Il y a un bref silence que je ne fais rien pour briser, mais la mère, comme souvent, prend l'initiative.
"Nous venons de discuter avec Merwyna... Elle a reparlé du test… pour Virgil..."
"Il pourrait entrer la même année que les jumeaux", je souligne. Un peu moins de trois années, je mesure silencieusement, affolé malgré moi de me dire que mes "petits" ne sont plus si loin de ce grand passage ritualisé.
"Eux n'auront pas à passer le test", souligne le père sombrement, sans que je sache s'il s'en félicite ou s'en offusque.
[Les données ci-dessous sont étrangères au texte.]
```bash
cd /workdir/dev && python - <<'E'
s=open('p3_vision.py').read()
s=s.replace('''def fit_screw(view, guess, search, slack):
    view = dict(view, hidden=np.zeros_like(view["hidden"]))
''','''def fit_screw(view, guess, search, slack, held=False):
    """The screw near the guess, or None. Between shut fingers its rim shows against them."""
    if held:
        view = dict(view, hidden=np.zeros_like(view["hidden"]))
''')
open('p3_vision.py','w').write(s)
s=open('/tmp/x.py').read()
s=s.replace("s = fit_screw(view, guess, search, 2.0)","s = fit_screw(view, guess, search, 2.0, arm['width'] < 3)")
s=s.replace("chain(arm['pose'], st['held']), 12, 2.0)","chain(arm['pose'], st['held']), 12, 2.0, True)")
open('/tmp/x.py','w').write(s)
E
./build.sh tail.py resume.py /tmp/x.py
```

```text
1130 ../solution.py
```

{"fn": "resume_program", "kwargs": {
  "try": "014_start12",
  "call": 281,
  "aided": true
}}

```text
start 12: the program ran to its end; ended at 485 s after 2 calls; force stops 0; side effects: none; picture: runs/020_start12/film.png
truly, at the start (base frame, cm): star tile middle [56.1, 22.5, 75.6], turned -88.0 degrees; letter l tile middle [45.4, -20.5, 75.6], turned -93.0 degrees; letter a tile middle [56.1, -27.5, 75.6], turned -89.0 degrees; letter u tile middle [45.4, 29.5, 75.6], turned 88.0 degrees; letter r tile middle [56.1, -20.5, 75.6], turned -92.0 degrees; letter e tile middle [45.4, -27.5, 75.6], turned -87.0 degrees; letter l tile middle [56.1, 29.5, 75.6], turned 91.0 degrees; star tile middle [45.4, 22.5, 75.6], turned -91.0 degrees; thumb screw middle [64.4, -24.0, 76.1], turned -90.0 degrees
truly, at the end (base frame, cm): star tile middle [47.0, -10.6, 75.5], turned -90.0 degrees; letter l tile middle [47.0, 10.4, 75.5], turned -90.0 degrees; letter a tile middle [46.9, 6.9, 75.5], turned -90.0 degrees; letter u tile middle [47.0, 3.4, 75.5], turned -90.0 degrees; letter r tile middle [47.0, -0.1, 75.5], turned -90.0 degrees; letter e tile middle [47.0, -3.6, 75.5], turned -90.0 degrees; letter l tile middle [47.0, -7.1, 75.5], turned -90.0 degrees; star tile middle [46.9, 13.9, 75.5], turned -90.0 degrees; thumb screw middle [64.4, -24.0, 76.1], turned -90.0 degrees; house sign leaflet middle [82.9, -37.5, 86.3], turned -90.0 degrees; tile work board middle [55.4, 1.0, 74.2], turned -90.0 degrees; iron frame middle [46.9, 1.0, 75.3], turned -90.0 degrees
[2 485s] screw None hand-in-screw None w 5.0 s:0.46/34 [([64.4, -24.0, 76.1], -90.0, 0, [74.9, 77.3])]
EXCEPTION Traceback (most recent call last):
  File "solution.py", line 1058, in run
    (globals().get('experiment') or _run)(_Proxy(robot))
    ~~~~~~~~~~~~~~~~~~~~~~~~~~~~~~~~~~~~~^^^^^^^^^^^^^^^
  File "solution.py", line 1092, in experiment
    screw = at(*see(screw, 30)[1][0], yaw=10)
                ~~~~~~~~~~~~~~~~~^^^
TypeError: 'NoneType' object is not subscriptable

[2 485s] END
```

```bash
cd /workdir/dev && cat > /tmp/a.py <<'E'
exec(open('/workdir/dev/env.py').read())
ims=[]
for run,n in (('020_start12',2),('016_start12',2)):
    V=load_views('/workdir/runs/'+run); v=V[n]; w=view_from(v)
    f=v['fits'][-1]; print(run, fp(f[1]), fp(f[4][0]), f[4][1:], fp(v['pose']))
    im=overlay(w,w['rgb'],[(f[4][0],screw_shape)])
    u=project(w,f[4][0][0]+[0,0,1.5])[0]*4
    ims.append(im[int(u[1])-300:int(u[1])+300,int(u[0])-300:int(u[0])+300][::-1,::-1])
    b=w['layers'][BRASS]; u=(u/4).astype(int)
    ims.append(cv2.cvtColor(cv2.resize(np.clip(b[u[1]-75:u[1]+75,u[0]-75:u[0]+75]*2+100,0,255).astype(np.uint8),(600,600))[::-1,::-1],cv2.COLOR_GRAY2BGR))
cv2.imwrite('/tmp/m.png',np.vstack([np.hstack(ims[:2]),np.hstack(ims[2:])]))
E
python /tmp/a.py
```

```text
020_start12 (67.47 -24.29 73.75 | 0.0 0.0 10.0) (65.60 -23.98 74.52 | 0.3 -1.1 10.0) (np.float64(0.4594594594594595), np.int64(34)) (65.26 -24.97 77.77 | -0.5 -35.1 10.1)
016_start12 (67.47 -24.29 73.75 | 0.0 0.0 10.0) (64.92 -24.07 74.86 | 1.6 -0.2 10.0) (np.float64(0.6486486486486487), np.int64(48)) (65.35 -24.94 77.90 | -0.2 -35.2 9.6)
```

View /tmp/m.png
"Non, malgré leur généalogie", je souligne parce que le message est que tous leurs petits-enfants, s'ils ont des aptitudes magiques, seront exemptés.
Je vois bien qu'ils entendent, mais qu'ils restent sur leur position préalable — que je ne connais pas vraiment, bien que je la devine. Je pourrais de nouveau attendre, mais ce serait leur faire violence. Faire attendre est une tactique que j'emploie avec des élèves récalcitrants, des professeurs qui essaient de me prendre pour un imbécile ou des officiels du Ministère qui me prennent pour un crétin. Pas avec les parents de jeunes garous qui s'inquiètent pour l'avenir.
"Vous ne souhaitez pas que Virgil se prépare pour le test", je postule donc.
"Merwyna - et ce n'est pas un reproche - lui a redit qu'il fallait qu'il n'oublie pas que le test était dans trois ans et qu'il fallait qu'il soit prêt", commence la mère.
"Est-ce qu'il peut même être prêt ?", ponctue le père en soutien.
"Baldric et Haydée ont réussi", rappelle Merwyna.
"Le père de Baldric est au Ministère", souligne le père, sans que de nouveau je sache bien quel est le fond de son message.
"Mais les Loneman n'ont aucune connexion au Ministère", je réponds choisissant une interprétation probable à laquelle j'ai un début de réponse. "Le test est difficile, injuste, ce que vous voulez, mais son évaluation est équitable, sans passe-droit. Je participe au jury. La grille est transparente."
"Pourquoi Edwin...", n'arrive pas à se retenir de demander la mère.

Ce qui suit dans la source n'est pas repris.